When you touch on or are exposed to so many issues, you care deeply about the decisions others may make about them. It is not uncommon to hear the term "whining miners," partly because it's an easy rebuke, but also because there are few things we don't care about.
But we are not whiners. We are immensely practical. We have to be. In our business, as complex as it is, we have to be problem solvers, doers, pragmatic and not at all dogmatic. If a new idea will help us build and operate a mine, it doesn't matter how novel or far-fetched, we will consider it. We may champion it. We will find a way to make it happen.
What brains can do
With all these brains put to work on so many issues, there must be a dividend that makes it all worthwhile.
As Robert Prescott-Allen wrote in "The Well-being of Nations," mining provides the highest and best use of land on the basis of the prosperity that can be created and the social utility and wellness that can be generated as a result.
Mining is a good use of the land. Sure, the land you use is altered, but the value derived relative to the amount of land affected is enormous. When done right - and we now know much better how to do it right - the land, once used, returns to useful, productive land - different, but productive. A mine is very unlike a shopping mall, condo, parking lot or some other urban development that a) takes place without an environmental assessment and b) remains a permanent, ecologically sterile part of the planet - but I digress.
To make it more real, I'd like to turn to some very current examples.
Over the next two-to-four years, six major mining projects can be built in B.C. Two of them, Copper Mountain outside Princeton and New Afton near Kamloops, are both in construction and awaiting final permits. Add to this the Prosperity mine near Williams Lake, Mt. Milligan near Fort St.
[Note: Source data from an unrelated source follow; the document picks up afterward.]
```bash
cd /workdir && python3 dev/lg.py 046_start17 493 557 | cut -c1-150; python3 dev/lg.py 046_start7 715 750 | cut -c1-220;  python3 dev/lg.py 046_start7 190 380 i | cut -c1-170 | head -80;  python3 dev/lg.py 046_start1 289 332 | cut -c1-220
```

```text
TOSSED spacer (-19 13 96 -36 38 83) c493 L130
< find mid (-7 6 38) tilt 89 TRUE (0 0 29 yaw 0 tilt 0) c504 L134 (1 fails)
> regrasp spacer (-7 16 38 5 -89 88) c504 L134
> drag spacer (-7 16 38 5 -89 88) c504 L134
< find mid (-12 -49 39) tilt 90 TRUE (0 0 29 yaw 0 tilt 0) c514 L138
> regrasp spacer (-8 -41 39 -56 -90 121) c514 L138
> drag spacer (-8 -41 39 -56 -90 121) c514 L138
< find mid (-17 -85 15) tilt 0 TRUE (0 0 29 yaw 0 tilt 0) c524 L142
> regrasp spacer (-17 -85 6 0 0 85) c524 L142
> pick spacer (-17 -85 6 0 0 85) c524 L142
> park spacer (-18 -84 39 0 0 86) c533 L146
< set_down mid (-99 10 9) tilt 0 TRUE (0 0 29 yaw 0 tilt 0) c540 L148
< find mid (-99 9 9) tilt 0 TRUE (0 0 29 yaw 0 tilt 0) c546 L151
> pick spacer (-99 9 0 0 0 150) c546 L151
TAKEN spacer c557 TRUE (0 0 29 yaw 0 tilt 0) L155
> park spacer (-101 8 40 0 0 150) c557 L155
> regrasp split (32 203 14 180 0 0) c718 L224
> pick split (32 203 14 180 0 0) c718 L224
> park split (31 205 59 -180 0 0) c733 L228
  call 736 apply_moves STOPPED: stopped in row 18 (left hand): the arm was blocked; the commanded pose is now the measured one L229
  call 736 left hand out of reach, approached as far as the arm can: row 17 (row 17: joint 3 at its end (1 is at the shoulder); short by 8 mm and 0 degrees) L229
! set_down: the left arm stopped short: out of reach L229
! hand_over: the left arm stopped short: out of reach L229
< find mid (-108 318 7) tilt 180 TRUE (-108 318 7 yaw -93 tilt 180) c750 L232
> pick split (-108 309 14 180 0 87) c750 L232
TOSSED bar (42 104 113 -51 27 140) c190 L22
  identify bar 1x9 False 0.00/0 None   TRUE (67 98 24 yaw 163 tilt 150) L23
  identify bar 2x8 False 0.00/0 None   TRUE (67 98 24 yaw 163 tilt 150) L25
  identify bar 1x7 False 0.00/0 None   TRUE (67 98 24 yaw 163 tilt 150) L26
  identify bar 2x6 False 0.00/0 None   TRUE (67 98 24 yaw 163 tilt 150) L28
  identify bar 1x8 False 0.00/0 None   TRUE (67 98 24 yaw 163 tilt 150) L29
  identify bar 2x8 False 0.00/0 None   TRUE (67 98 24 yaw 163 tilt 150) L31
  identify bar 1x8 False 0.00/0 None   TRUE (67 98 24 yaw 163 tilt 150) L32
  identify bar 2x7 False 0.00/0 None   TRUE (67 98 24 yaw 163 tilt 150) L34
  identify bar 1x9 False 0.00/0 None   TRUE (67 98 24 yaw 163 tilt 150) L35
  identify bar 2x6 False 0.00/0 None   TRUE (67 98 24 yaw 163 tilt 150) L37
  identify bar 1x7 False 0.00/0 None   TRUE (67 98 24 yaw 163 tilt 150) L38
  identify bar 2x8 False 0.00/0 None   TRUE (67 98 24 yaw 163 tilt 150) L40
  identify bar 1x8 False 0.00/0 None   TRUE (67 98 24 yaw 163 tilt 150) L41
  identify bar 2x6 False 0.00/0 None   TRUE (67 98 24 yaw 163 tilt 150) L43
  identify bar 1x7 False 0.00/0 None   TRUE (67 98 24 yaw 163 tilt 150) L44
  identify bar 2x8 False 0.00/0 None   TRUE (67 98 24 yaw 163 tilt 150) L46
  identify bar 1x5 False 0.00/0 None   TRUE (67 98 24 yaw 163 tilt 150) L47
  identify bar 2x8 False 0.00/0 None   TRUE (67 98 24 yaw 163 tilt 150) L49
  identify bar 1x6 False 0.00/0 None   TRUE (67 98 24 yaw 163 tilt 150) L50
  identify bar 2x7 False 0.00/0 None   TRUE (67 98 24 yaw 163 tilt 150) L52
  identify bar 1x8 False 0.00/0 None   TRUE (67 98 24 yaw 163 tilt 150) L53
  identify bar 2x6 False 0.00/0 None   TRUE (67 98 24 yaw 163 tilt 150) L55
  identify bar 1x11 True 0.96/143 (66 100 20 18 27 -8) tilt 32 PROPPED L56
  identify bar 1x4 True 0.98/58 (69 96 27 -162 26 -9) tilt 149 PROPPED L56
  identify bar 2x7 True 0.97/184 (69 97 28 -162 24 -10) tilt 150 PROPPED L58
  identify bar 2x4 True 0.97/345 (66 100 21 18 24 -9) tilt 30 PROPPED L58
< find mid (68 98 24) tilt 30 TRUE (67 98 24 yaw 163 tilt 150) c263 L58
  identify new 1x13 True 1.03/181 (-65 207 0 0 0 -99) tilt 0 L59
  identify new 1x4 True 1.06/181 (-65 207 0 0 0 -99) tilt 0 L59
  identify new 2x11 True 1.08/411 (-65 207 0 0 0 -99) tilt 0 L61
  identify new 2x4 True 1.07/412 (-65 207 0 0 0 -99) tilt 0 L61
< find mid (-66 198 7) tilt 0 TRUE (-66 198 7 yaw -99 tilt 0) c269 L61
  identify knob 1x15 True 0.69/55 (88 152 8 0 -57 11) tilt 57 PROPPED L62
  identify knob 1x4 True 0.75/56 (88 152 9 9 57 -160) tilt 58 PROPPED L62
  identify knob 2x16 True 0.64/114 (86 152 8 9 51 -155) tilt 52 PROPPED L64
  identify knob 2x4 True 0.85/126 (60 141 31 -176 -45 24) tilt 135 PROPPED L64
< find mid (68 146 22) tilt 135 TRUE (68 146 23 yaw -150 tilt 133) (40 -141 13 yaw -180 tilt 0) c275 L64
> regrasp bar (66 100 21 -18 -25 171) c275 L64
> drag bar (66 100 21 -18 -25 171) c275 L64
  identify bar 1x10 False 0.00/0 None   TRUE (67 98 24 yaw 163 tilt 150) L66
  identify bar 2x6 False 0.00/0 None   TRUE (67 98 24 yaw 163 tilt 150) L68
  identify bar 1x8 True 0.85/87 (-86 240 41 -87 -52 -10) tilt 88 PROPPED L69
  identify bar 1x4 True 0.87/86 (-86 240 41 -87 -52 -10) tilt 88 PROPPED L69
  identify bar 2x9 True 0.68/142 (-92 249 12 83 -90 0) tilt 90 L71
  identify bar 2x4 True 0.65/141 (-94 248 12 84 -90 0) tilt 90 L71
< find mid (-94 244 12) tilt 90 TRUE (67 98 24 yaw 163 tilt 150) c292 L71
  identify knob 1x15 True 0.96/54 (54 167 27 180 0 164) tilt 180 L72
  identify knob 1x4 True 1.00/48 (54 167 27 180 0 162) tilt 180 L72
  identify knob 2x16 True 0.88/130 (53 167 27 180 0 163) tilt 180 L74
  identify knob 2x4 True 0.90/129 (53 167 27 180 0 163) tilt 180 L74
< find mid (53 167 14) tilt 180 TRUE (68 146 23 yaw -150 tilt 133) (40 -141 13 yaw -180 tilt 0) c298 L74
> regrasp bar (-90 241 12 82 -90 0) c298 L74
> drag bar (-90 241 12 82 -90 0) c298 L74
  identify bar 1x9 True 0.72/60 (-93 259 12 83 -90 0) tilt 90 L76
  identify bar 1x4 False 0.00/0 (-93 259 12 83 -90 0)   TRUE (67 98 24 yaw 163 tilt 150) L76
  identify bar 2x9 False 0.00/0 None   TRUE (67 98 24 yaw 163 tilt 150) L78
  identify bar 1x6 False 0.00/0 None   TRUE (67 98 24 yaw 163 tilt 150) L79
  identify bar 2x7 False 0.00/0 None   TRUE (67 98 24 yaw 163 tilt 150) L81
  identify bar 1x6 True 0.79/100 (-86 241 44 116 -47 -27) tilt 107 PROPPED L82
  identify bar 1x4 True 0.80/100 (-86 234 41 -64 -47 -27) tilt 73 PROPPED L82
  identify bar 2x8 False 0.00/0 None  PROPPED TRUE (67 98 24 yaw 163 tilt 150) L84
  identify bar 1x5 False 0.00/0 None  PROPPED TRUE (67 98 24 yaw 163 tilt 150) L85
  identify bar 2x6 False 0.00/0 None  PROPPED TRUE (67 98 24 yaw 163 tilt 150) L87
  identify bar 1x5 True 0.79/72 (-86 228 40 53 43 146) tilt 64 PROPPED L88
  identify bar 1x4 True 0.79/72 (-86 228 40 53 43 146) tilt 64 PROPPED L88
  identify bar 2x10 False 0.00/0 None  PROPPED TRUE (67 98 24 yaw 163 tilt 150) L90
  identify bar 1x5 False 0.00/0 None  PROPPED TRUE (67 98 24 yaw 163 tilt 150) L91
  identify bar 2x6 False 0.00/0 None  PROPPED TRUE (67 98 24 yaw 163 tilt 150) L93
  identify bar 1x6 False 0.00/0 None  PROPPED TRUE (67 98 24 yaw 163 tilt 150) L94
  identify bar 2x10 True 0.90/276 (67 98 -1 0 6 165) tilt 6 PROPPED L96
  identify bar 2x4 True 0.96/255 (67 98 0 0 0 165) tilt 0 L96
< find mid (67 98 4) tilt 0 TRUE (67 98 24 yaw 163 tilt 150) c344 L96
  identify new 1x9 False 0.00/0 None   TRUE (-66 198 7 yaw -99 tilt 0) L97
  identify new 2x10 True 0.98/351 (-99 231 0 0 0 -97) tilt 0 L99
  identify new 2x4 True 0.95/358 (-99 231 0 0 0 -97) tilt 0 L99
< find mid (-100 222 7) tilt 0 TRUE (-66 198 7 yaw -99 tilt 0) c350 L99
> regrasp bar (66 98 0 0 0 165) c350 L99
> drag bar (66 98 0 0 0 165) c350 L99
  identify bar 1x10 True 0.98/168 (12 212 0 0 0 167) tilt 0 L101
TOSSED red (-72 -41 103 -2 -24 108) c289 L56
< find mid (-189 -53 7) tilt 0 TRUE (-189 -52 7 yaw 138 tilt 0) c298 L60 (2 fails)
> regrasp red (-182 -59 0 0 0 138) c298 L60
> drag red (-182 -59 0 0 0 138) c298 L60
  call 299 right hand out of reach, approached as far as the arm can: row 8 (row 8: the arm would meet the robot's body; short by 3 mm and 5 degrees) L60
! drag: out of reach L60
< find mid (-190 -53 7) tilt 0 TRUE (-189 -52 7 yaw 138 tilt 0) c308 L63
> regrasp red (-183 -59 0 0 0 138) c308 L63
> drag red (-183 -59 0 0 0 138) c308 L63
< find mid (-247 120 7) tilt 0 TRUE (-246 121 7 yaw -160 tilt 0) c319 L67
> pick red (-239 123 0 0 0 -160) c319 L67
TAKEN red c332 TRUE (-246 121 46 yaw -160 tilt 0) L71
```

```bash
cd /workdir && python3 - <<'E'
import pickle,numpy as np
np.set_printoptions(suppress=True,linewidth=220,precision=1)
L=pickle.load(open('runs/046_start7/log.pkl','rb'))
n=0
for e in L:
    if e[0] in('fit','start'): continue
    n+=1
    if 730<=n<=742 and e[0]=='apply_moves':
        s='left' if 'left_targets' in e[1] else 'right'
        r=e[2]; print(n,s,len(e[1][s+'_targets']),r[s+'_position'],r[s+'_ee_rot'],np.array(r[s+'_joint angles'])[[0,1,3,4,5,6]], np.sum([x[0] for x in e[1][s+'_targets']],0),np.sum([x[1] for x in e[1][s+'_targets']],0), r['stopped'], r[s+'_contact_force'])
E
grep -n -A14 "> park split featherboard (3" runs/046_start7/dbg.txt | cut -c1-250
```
James, Red Chris near Iskut and South Central near Tumbler Ridge and you have six projects worth almost C$4 billion in new capital investment and hundreds of millions of dollars in annual operating expenditures.
Together, these projects will create about 10,000 direct and indirect jobs, supporting our communities and stimulating significant opportunities for mining supply businesses all across B.C.
At a time when BC is in dire financial circumstances, our industry is offering hope and opportunity.
Mines are big business: a good business and a responsible business. The fact that there are under 20 major mines operating in B.C. right now underscores the fact that mines are scarce. They don't come along every day. But when they do, their contribution is substantial, as is all the work along the way to get you there. You need a lot of brains, both in number and quality, to bring one from discovery to operation and then to closure and reclamation. Mining produces much more than copper, gold, coal or zinc: It produces people.